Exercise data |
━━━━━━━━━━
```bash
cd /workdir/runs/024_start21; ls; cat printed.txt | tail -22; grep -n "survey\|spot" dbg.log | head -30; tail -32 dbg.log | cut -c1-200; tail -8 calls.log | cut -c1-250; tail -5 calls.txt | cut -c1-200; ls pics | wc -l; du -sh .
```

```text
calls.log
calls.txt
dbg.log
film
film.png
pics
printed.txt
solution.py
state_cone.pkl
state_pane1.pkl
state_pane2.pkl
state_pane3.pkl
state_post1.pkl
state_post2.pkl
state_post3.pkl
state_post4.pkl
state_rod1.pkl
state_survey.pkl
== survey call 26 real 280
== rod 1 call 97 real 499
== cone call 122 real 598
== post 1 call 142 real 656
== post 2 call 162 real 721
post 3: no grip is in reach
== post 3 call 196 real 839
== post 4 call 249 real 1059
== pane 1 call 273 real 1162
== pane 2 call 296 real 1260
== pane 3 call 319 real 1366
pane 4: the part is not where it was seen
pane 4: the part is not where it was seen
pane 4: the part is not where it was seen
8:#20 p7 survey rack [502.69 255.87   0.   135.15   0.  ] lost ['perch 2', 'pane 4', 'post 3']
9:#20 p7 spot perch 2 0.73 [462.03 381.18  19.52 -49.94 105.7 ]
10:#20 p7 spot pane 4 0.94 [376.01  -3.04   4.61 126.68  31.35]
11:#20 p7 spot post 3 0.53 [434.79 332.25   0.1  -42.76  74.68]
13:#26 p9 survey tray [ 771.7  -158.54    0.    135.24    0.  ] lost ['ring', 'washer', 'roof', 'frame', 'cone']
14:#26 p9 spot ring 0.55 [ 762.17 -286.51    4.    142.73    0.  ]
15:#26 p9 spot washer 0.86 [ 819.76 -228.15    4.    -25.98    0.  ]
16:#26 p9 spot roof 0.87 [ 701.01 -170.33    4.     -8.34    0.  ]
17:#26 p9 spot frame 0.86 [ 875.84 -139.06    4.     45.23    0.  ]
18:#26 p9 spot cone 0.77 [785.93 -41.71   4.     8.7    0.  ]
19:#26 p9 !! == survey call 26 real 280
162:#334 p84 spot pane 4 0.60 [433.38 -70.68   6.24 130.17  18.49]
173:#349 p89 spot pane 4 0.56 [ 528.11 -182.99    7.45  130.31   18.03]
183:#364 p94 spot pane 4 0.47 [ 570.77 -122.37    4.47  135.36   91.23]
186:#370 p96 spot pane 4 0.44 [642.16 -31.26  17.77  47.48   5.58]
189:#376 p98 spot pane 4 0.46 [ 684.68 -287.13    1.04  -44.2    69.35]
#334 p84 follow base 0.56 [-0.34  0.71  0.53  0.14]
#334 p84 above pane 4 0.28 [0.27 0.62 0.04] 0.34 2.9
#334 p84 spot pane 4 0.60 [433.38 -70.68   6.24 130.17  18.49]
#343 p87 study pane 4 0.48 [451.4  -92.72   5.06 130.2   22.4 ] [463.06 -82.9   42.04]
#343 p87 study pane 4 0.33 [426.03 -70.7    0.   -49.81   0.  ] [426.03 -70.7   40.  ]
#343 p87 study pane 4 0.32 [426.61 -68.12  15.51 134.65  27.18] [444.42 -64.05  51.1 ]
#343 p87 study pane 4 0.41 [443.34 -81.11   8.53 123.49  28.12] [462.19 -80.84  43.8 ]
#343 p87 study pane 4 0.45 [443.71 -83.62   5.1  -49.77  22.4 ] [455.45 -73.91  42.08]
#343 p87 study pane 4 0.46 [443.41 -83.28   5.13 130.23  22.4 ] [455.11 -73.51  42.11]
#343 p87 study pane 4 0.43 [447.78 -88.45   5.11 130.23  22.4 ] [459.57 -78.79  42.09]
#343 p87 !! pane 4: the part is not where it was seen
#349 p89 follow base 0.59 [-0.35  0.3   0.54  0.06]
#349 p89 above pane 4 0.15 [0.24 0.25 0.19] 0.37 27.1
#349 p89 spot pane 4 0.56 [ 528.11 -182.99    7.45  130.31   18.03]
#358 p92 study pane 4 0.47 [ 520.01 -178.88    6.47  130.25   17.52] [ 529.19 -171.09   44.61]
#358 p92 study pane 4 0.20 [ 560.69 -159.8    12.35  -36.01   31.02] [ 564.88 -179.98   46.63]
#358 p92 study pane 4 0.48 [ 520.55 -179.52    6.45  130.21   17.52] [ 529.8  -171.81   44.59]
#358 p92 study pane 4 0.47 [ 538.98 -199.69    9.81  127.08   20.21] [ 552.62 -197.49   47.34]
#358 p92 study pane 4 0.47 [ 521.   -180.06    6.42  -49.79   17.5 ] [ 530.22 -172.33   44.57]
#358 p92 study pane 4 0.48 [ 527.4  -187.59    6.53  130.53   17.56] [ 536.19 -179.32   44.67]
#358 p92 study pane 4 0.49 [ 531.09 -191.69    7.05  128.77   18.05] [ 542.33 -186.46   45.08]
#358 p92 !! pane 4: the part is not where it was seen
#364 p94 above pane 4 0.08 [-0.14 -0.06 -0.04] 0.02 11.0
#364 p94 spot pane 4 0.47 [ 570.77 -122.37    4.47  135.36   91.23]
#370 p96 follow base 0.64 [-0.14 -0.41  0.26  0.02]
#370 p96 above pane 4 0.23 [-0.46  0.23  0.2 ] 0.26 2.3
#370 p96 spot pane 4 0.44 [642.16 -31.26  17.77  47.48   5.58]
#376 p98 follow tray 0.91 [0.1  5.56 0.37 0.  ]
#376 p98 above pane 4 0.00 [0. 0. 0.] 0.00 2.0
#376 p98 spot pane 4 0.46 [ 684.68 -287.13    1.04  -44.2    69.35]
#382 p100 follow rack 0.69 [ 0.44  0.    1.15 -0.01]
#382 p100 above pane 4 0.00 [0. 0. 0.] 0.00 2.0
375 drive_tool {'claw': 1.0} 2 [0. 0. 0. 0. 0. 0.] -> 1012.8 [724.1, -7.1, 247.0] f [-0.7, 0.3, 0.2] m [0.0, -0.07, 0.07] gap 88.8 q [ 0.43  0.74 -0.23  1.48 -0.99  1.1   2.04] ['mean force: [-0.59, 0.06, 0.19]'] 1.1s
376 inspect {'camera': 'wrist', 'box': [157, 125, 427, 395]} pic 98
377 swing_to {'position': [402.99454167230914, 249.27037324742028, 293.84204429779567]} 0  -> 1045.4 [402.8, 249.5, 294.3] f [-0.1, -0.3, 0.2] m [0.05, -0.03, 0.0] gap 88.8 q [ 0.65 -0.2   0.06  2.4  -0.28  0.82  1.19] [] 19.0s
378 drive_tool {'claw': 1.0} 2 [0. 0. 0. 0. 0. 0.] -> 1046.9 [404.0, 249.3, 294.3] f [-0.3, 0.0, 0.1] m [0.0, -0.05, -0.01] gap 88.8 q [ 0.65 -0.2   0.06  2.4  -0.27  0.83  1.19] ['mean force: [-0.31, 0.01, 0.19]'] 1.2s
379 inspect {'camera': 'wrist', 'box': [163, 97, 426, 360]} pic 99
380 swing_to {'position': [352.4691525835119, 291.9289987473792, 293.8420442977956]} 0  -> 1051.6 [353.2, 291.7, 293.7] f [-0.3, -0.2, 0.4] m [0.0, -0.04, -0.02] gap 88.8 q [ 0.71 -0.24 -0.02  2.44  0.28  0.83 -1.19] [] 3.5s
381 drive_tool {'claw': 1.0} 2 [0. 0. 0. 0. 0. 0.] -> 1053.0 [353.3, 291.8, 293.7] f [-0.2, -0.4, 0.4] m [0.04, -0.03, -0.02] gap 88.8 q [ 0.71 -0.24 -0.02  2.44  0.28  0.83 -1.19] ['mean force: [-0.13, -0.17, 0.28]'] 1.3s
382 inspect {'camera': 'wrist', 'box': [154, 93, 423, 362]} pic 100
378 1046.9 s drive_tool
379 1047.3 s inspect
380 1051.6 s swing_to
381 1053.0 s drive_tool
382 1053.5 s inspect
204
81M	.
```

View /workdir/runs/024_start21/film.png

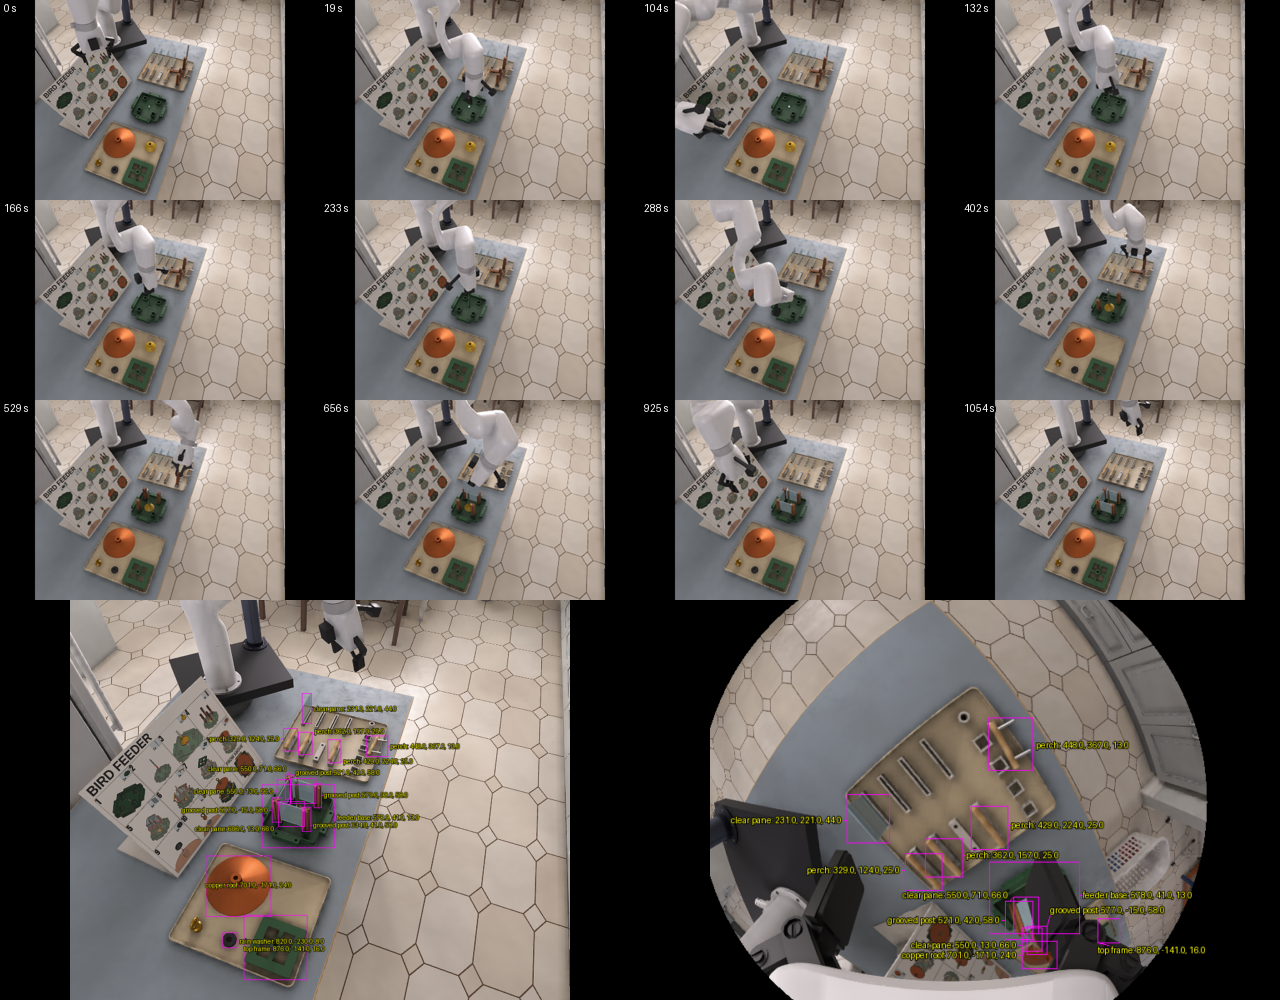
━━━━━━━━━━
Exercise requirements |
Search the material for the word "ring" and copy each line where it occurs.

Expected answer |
13:#26 p9 survey tray [ 771.7  -158.54    0.    135.24    0.  ] lost ['ring', 'washer', 'roof', 'frame', 'cone']
14:#26 p9 spot ring 0.55 [ 762.17 -286.51    4.    142.73    0.  ]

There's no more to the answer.